Ирочка бегала по двору голодная, никому ненужная и совершенно свободная, в платьицах и пальтишках сначала с Рамилькиного, а потом и с Идочкиного плеча.
Идочка в пятнадцать лет уже расцвела яркой женской красотой. Её персиковая кожа светилась, глаза вспыхивали миллионами озорных искорок. В толстую косу были вплетены её чёрные, как смоль волосы.
Из косы волосы выбивались упругими круглыми колечками. А её улыбка была такой обезоруживающей, что многое ей сходило с рук. И даже строгая Эсфирь таяла под напором обаяния своей дочери.
Но особых проступков за Идочкой не водилось. Она серьёзно занималась музыкой. И была у неё ещё непреодолимая страсть к чтению. Она читала всё подряд, всё, что попадалось под руку.
Журналы, газеты, книги, одолженные у одноклассников. Проглатывала всё, что приносила Эсфирь из библиотеки для себя. Эти книги считались взрослыми, но Идочка налетала на них пантерой, уже совершенно не считаясь с тем, что в это время книгу уже читала Эсфирь.
В такие сумасшедшие дни Идочка даже не выходила на улицу в солнечный день. И тогда Эсфирь высовывала свою красивую голову в окно и кричала Идиным подругам:
– Вы уже-таки её не ждите, у неё запой – она читает!
И девочки понимали, что ждать подружку не стоит. Запой – это серьёзно.
На этой почве иногда вспыхивали семейные скандалы.
Нашумевшую «Американскую трагедию» Теодора Драйзера Эсфирь читала ещё до войны, а тут наткнулась на неё в библиотеке. До щекотки в горле захотелось прочитать эту грустную историю любви вновь. Но книга постоянно была в Идочкиных руках.
– Ида! Я тебя умоляю, там ничего интересного не будет, Клайд…
– Не рассказывай, мама, пожалуйста, не рассказывай! – верещала Идочка.
– Я ничего тебе не рассказываю, но Клайд, он у….
– Мама! Ну, я же просила тебя не рассказывать!
– А я и не рассказываю, но Клайд утопил Роберту, а сам сел на электрический стул!
Идочка раненой птицей валилась на диван и рыдала. У неё украли трепетную любовь и судьбу, которую она держала в своих руках, и может быть всё там, у этих двоих сложилось бы по-другому. По-хорошему, специально для Идочкиного сочувственного взора, а вот взяли и украли! И кто? Мама, её любимая мама!
Сотрясаясь в рыданиях, Ида порывалась уйти из дома навсегда, Эсфирь хваталась за сердце, заламывала руки, но не было рядом спокойной Алии. Алия давно уже лежала под шелестящей листвой Лукьяновского кладбища.

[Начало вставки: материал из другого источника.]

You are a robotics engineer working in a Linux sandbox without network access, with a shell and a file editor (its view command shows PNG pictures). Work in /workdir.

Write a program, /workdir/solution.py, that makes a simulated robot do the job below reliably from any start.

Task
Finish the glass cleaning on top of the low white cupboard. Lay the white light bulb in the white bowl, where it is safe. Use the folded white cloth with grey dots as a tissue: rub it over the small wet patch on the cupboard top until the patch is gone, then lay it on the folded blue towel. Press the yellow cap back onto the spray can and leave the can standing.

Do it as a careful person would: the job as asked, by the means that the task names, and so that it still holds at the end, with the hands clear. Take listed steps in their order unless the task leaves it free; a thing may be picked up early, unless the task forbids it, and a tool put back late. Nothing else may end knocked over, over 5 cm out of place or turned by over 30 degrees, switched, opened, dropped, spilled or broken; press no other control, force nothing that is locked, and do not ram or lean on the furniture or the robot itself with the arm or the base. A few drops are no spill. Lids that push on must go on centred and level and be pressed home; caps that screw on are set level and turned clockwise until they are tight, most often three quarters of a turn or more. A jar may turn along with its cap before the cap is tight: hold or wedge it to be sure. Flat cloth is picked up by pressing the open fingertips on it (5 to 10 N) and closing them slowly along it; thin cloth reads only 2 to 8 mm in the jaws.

Скандал утихал только к вечеру. Звали Рамилю и садились пить чай с бубликами, которые тщательно и любовно промазывались сливочным маслом. В розеточке на столе искрилось варенье из райских яблочек, а над ним кружилась запоздалая, вечерняя пчёлка-оска.
В личной жизни самой Эсфири не произошло никаких изменений.
Она работала в госпитале, «починяла людям рты» и готовилась с Идочкой поступать в консерваторию после десятилетки.
Мужчины в её жизни отсутствовали напрочь. Нравилась она многим, но одета была в такую глухую броню недоступности, что редко кто из них пытался сквозь эту броню пробиться. Был у неё, правда, один ухажёр – тот, которому она была обязана Борисовыми ногами, которого стряхнуть с плеча, как надоедливого овода, не получалось.
Он вздыхал и томился по Эсфири так искренне и так мало от неё хотел, что так и прижился на многие годы в друзьях дома.
Рожа у кавалера была плачевная, прямо никакая ни рожа, а пуговица от наволочки! Он приходил к Эсфири раза два в месяц, по субботам. Отсиживал свои полтора часа, выпивал три стакана чаю и, тяжело вздыхая, уходил.
Идочка его терпеть не могла и встречала выпяченной Марковой губой. Она подозревала даже, что под брюками на нём штопанное егерское бельё.
– Мама, и чего он ходит? Он же весь какой-то не свежий…
– Что он тебе, батон, что ли? Не свежий!
– Точно! Батон! Батон он и есть! – заходилась смехом Идочка.
Так он и телепался по их комнате никому не нужным батоном. Прозвище прилипло, и вся коммуналка его иначе как «батон» между собой не обозначала. К нему все привыкли и даже жалели за верность и бесперспективность дерзаний.